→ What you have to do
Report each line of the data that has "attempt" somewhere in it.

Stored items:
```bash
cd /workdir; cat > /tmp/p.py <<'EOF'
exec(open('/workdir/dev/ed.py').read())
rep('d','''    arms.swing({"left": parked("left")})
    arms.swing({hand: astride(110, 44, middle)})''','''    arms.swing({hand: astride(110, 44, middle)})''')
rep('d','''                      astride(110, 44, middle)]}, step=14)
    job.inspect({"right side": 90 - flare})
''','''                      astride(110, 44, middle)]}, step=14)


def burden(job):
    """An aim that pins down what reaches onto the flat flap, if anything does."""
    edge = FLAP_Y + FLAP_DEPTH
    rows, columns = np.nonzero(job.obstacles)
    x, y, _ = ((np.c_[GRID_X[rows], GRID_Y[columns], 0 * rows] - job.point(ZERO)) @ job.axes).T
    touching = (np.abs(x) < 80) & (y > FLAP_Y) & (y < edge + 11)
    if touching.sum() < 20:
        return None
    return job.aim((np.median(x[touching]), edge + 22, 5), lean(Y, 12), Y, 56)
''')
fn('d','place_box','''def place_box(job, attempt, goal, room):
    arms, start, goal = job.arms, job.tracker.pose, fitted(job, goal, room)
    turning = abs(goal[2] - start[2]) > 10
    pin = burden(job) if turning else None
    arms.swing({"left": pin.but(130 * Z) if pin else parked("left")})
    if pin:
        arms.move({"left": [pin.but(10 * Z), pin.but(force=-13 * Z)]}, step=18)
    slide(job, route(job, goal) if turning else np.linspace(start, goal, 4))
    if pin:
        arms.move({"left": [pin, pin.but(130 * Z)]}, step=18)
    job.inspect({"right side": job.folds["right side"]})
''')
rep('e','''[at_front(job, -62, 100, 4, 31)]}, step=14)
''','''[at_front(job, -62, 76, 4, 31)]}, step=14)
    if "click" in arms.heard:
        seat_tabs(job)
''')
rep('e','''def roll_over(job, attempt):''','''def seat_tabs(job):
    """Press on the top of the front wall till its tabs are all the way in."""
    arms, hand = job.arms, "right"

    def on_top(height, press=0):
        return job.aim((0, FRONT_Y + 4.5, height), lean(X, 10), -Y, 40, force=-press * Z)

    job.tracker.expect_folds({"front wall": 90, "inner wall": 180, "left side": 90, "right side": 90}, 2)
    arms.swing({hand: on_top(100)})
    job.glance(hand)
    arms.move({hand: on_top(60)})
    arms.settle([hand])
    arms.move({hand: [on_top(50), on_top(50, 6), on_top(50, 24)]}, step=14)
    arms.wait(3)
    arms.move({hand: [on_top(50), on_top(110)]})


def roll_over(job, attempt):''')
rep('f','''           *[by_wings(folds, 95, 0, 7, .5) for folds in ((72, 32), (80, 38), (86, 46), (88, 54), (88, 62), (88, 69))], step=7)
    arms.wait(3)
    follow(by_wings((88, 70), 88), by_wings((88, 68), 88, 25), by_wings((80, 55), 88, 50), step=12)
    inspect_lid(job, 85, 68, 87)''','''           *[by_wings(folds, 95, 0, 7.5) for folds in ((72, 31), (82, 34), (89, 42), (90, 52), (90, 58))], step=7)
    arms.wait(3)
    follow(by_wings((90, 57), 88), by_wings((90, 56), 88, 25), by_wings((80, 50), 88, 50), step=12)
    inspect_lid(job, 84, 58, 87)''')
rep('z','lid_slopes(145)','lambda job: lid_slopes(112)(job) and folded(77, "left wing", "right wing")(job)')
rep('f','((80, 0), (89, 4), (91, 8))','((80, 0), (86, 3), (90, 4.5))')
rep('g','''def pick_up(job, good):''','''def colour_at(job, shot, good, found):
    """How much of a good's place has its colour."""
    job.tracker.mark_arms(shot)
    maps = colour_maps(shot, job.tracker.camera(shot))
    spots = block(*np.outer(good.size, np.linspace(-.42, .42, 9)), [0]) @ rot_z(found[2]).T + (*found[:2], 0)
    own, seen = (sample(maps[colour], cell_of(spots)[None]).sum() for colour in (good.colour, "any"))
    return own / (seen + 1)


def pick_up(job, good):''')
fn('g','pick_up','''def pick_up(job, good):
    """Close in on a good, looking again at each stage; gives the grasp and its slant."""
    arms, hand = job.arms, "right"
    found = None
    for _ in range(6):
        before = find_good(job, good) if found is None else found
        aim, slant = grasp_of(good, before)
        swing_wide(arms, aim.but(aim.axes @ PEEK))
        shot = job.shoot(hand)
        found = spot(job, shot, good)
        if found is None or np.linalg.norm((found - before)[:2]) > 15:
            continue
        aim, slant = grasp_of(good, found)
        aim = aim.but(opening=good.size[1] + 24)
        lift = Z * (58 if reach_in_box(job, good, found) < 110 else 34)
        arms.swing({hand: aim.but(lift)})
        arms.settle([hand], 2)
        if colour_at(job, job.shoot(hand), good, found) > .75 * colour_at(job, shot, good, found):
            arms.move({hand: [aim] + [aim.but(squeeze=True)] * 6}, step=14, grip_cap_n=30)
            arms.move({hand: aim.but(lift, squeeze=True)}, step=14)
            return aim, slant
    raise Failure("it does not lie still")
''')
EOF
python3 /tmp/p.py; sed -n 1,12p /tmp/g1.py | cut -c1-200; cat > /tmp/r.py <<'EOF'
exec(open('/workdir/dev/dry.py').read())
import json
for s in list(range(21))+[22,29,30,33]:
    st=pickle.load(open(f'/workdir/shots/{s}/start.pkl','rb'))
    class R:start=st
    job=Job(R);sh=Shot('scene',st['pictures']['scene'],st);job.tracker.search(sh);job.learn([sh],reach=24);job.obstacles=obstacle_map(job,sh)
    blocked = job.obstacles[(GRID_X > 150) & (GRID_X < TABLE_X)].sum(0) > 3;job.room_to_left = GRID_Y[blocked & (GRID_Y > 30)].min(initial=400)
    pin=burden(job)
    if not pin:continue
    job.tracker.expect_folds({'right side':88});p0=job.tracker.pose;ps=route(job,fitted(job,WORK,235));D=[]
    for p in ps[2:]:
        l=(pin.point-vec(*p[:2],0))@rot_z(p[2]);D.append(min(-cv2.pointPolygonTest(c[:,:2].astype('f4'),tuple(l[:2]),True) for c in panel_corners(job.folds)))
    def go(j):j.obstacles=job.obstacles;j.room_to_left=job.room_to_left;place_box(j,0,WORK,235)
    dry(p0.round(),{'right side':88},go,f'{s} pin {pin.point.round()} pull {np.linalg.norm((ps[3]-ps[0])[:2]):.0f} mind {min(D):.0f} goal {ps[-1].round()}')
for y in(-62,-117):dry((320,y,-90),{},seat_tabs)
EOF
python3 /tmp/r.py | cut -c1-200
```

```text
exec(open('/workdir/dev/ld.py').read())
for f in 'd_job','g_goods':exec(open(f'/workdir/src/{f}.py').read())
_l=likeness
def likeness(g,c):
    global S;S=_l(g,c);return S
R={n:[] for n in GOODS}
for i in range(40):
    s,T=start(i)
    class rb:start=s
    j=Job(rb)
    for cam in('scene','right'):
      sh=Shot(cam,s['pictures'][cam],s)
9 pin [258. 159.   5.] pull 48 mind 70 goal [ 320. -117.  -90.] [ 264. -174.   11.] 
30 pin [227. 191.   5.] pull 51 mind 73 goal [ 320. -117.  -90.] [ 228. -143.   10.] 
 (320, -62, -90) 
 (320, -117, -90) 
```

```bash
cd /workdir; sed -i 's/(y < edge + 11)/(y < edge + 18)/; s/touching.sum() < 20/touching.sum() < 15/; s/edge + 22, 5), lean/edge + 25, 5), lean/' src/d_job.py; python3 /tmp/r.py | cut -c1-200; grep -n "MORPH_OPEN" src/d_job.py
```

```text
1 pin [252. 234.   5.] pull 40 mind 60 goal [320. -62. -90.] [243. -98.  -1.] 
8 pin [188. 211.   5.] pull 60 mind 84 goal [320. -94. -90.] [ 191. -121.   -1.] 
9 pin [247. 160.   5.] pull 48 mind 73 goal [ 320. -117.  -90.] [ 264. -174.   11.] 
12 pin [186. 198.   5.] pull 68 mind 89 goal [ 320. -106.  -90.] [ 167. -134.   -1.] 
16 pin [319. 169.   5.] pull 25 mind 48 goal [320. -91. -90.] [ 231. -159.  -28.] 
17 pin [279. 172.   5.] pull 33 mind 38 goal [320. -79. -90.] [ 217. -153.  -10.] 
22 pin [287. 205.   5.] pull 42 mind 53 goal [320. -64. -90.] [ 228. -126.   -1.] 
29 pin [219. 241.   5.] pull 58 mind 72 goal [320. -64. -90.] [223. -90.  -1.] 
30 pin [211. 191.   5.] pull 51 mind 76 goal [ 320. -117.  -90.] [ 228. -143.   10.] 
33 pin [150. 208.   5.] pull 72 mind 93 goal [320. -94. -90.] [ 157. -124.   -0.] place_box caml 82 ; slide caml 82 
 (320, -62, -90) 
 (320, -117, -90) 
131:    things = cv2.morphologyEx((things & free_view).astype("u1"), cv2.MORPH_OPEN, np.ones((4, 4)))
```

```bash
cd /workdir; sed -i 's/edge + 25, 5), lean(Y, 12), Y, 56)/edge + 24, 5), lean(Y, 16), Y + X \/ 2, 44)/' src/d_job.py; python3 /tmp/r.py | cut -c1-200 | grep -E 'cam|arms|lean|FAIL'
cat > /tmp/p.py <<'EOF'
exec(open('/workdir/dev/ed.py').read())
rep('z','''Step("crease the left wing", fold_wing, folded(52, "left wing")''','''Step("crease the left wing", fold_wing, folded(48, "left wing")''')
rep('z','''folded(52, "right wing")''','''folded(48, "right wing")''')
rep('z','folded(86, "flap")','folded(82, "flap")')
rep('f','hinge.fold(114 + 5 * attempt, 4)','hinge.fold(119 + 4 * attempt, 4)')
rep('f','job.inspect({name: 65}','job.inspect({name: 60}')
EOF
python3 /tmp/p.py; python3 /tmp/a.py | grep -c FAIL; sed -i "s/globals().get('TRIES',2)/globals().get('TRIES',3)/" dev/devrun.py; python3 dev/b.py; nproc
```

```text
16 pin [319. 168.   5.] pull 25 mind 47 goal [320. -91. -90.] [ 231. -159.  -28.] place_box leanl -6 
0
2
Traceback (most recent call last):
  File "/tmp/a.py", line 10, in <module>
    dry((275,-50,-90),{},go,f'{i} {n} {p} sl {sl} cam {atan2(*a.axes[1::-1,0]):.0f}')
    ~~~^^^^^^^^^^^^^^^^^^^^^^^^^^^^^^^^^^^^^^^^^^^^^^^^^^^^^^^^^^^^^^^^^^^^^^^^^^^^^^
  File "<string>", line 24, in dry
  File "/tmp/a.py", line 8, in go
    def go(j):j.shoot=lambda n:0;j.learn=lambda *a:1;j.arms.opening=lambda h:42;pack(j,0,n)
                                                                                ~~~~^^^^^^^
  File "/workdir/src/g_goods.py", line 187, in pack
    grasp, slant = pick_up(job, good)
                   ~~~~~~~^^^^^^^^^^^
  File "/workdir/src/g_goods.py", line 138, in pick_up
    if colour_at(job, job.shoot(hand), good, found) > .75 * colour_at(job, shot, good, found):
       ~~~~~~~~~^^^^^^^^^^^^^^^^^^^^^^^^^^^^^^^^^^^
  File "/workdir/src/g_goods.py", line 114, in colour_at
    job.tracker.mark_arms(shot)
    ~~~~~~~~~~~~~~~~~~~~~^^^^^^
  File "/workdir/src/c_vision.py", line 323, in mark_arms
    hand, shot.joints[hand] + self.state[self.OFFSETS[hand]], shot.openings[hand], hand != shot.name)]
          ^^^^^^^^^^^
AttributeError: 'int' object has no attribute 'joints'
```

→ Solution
fn('d','place_box','''def place_box(job, attempt, goal, room):
rep('e','''def roll_over(job, attempt):''','''def seat_tabs(job):
def roll_over(job, attempt):''')
rep('f','hinge.fold(114 + 5 * attempt, 4)','hinge.fold(119 + 4 * attempt, 4)')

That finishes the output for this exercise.